We’re hurtling to the end! Here we go, into the final portion of Never Mind the Bollocks by the Sex pistols! (Here’s the previous post).

Anarchy in the UK

This is the big one, I think. It’s certainly my favorite song by the Sex Pistols. Interestingly, it’s not actually about anarchy. It’s about nihilism. Anarchy is a political stance! I often wonder if this song is the reason so many people now get it confused. Basically, anarchy is about self-rule. It usually manifests in small collectives, often of people who will grow food and swap with each other, so there’s no economy between them. Brook Farm is my favorite real-life example of an anarchic commune, given that Hawthorne based his novel A Blithesdale Romance on it. But I imagine the most famous anarchic commune is the one in Monty Python and the Holy Grail.

Why does that matter? Well, I think it indicates a crossover between the very personal anger that the previous set of songs displayed and the cultural anger that’s been creeping in with songs like “Holidays in the Sun” and “God Save the Queen.” So this song is absolutely about the personal rage the speaker feels, but that rage is caused, here, by the state of the world. There’s no point to anything, because it’s all shit. The callback to the anti-Christ and organizations like the IRA serve to remind listeners of the fear and apocalyptic dangers surrounding them. Maybe the reason the speaker deals with his anger in such bad ways, in the previous songs, is because of the rotten world he’s in.

5 of Pentacles

5_of_pentacles

Aaaaaand nice one. The five of pentacles depicts two people, both poor and injured, limping past a church window that’s extravagant and lit up behind the falling snow. Waite imbued this card with a very late-Victorian sadness for the “plight of the working man,” which in no way allowed the Victorians to see that the problem was systemic. Of course, some did, and in fact the Victorian period was the first in which “anarchist terrorists” were a boogeyman to scare people into submission. This card has everything the song has: the church in the background (the antichrist), the poor, powerless people (the speaker), and the monolithic groups who just don’t care (the long list of social reform groups).

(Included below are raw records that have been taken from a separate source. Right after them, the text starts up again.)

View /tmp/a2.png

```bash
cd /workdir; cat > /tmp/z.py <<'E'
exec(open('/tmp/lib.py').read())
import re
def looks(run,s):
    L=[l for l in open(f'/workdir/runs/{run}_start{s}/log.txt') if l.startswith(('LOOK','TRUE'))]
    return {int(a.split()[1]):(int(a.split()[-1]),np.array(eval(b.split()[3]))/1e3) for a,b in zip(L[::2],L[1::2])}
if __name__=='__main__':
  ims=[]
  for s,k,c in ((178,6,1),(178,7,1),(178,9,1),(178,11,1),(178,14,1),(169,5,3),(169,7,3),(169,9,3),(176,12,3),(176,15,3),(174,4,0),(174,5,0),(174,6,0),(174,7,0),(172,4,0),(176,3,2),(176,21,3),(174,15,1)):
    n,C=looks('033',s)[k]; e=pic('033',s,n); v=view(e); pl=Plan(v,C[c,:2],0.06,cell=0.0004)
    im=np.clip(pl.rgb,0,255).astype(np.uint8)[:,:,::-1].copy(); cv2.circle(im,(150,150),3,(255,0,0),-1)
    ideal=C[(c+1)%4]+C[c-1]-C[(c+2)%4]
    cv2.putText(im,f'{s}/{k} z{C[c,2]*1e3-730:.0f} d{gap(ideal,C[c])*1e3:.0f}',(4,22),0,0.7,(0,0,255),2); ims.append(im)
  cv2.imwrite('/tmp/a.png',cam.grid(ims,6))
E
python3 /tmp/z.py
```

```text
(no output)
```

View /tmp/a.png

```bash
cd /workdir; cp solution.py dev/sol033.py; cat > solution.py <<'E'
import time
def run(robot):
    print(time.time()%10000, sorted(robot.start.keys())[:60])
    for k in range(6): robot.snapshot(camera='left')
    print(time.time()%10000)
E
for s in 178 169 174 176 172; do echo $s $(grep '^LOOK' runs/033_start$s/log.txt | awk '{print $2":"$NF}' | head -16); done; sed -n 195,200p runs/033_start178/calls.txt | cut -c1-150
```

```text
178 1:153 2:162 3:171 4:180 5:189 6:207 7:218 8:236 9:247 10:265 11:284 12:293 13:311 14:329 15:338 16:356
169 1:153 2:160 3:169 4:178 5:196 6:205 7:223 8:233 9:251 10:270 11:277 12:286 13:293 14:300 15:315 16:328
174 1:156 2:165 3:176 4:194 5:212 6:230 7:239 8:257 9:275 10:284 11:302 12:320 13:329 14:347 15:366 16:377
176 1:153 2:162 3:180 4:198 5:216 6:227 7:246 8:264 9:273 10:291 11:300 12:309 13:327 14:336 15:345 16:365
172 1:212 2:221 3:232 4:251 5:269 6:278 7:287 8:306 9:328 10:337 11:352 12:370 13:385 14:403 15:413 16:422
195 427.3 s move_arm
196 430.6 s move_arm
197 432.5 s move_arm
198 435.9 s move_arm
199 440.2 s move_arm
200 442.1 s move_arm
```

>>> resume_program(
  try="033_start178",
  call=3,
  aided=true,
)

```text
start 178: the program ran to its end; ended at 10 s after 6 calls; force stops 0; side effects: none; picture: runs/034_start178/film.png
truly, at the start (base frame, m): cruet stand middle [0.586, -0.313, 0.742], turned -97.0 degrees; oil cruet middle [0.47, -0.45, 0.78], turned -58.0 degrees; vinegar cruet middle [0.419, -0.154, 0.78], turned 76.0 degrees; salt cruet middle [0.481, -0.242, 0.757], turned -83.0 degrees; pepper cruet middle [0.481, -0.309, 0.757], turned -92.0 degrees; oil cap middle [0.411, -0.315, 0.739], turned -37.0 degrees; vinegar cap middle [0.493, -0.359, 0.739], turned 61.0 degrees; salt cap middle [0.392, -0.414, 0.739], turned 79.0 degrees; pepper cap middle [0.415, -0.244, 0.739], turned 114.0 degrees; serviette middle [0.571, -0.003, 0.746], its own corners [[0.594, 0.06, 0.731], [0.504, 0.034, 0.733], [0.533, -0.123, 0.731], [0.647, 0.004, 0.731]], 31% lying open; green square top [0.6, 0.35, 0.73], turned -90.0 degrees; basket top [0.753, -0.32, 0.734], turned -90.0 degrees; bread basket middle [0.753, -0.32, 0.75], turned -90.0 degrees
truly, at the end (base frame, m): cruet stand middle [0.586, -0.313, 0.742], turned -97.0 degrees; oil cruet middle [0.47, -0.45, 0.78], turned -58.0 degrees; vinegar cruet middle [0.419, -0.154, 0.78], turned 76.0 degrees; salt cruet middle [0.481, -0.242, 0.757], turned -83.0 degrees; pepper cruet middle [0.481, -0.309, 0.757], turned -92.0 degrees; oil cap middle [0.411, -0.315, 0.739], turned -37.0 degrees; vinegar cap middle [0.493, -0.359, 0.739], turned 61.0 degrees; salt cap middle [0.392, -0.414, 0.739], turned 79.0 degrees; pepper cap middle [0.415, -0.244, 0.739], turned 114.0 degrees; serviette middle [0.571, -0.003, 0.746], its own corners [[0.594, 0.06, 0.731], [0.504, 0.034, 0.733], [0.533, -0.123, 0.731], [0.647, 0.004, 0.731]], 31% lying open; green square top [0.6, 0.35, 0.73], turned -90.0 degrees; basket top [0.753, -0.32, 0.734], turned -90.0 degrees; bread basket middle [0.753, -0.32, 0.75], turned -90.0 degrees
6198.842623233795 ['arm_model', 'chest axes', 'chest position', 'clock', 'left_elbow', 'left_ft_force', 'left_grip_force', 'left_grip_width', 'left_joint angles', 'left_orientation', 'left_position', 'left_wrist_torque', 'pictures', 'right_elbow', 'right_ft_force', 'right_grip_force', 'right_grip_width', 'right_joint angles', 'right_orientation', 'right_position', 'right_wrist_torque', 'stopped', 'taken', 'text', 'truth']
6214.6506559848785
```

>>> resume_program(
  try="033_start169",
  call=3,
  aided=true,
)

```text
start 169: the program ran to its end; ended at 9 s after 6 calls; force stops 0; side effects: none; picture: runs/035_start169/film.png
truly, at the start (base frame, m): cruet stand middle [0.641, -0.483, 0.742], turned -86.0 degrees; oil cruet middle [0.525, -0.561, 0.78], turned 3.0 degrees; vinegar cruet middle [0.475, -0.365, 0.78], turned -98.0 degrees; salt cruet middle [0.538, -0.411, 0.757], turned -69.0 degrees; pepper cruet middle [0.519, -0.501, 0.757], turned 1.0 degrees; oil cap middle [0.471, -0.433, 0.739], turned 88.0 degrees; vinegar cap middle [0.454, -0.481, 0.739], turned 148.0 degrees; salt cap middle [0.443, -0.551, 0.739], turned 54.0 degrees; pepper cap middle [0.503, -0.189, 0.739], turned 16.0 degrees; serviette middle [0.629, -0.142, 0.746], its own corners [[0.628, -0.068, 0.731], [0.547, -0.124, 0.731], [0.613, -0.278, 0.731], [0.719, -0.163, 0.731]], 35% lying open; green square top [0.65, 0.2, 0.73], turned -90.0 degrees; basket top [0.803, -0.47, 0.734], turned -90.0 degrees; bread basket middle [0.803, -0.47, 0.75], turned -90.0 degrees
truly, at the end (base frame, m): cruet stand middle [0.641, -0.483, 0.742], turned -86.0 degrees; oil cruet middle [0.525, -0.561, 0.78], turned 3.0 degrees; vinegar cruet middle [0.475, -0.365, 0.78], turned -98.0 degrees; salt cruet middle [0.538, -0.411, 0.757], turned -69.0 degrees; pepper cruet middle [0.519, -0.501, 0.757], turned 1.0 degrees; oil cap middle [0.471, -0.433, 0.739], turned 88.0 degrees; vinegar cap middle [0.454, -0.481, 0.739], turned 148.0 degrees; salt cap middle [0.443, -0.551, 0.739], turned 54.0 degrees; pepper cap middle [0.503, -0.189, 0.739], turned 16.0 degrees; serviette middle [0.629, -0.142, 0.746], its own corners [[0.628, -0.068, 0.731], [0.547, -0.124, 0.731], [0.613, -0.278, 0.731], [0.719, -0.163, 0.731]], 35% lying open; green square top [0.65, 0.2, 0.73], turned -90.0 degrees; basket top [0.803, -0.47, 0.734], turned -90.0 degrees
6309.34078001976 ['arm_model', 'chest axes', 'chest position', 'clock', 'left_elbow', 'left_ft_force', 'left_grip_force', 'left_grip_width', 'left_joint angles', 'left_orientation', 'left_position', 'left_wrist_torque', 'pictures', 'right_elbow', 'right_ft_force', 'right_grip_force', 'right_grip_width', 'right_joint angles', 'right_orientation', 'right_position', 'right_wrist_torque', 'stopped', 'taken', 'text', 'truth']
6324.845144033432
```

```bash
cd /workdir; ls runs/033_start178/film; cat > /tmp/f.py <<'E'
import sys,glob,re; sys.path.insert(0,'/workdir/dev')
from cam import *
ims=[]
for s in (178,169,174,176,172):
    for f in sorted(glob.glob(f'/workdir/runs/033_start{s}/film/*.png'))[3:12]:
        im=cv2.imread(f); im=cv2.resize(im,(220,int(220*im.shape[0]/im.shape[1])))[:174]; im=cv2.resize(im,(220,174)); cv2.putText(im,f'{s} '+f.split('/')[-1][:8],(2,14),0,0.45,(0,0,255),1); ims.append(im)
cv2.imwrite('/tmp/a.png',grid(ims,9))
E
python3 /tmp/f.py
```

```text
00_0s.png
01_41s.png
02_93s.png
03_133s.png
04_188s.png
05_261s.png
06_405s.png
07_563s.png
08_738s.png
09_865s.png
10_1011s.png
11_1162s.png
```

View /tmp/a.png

Now, this card isn’t always negative. It could imply that the people just need to go inside the church, that they’re too focused on their pain to notice the help that’s there. However, I would only suggest that reading to someone if the context hinted at it already. No one’s coming out of the church to greet these two. And if you look, there are no footprints in the snow except the two’s. No one else is out at all: they’re alone. The song is about alienation, pure and simple. It’s about the caustic results of that loneliness. When you’re cast adrift by everything and everyone, but those things act as though they’re charitable and kind and decent, you just want to burn it all down.

Sub-Mission

It’s the naughty sex song! Seriously, it’s funny, but it’s not subtle. We’re “going down” into watery depths. The most interesting thing here is the submarine image, bringing the Cold War temporarily into focus even in this song. It’s just sort of there, like a specter, waiting around until the speaker falters. And he feels as though he does: he feels that the object of his affections drags him down, which isn’t all bad, of course. If our “watery mysteries” are sexy lady mysteries, then getting dragged down is all about, well, getting down. But the language still suggests drowning and death. It could be the good kind, with a renewal at the end. But it could also be Eliot’s… fear death by water.

Yes, obviously water is the last thing to actually fear in The Waste Land, but you know what I mean.

The Star

the_star

Well, there’s our water and our mysterious lady! I often have a little difficulty with The Star, at least when it comes to my own life and personal readings. I got it today, in fact, on my daily draw. But, basically, the Star is the light at the end of the tunnel. It follows a series of dark, dangerous cards like The Devil. The woman is spiritually balanced, with one foot on the lush land and another in (or on) the deep water. That implies a connection between consciousness and unconsciousness.

And that’s certainly relevant for the song. Sex is often a revelatory, or at least a powerful, experience precisely because it unites the conscious and unconscious mind, at least for a moment. That’s why orgasm can (can) be useful as a form of gnosis in rituals. This is the first damn song on the album that isn’t angry as fuck, and it’s because the speaker’s desire is coming up from his unconscious. He’s spent an entire album trying to protect himself, but he’s suddenly submitting to the grip of a personal connection, even if it’s just because he’s horny.

Pretty Vacant

Here we have a portrait of the good citizen who has given in (submitted!) to the cultural pressure around them. This song is a fascinatingly prescient look at the 1980s, which is widely considered a “selfish” decade. People behaved that way precisely because there was nothing else to do. The cultural revolutions of to 60s appeared to have failed, in the face of recession and war. The 70s inward-turned “selfishness” exploded into a “greed is good” era of computerization and vapid narcissism.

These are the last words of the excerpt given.